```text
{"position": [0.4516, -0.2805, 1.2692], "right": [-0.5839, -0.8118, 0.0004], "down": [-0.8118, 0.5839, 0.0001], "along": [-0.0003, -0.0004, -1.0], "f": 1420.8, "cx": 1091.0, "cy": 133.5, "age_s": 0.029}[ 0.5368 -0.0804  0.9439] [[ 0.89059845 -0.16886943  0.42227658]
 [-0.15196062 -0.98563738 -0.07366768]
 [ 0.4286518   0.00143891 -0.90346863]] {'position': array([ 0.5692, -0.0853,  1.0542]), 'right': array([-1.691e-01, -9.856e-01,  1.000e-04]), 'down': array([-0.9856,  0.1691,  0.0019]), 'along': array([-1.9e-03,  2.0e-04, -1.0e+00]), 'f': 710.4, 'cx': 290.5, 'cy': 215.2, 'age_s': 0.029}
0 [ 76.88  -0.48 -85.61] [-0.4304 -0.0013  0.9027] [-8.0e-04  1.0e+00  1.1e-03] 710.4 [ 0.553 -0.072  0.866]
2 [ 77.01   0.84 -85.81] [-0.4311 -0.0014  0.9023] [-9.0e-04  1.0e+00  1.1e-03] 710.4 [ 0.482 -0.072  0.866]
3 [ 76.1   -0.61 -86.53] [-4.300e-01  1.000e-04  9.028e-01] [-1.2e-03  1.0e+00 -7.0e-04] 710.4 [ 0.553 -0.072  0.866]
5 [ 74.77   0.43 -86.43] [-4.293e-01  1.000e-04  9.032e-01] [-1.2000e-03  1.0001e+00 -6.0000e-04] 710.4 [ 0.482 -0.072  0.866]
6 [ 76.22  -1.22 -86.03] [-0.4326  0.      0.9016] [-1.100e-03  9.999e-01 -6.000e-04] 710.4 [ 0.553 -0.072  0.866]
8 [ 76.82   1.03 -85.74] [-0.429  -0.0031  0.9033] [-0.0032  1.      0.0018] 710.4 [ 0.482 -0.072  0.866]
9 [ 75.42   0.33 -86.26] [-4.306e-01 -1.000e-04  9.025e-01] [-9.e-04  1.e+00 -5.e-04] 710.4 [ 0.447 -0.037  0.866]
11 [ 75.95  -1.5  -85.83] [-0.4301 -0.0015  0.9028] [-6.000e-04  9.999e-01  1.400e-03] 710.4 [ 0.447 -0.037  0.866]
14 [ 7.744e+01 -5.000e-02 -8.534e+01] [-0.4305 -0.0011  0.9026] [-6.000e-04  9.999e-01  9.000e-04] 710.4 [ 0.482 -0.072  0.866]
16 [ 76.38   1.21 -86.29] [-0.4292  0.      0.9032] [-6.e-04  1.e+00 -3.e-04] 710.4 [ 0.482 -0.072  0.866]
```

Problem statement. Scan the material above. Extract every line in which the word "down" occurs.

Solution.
{"position": [0.4516, -0.2805, 1.2692], "right": [-0.5839, -0.8118, 0.0004], "down": [-0.8118, 0.5839, 0.0001], "along": [-0.0003, -0.0004, -1.0], "f": 1420.8, "cx": 1091.0, "cy": 133.5, "age_s": 0.029}[ 0.5368 -0.0804  0.9439] [[ 0.89059845 -0.16886943  0.42227658]
 [ 0.4286518   0.00143891 -0.90346863]] {'position': array([ 0.5692, -0.0853,  1.0542]), 'right': array([-1.691e-01, -9.856e-01,  1.000e-04]), 'down': array([-0.9856,  0.1691,  0.0019]), 'along': array([-1.9e-03,  2.0e-04, -1.0e+00]), 'f': 710.4, 'cx': 290.5, 'cy': 215.2, 'age_s': 0.029}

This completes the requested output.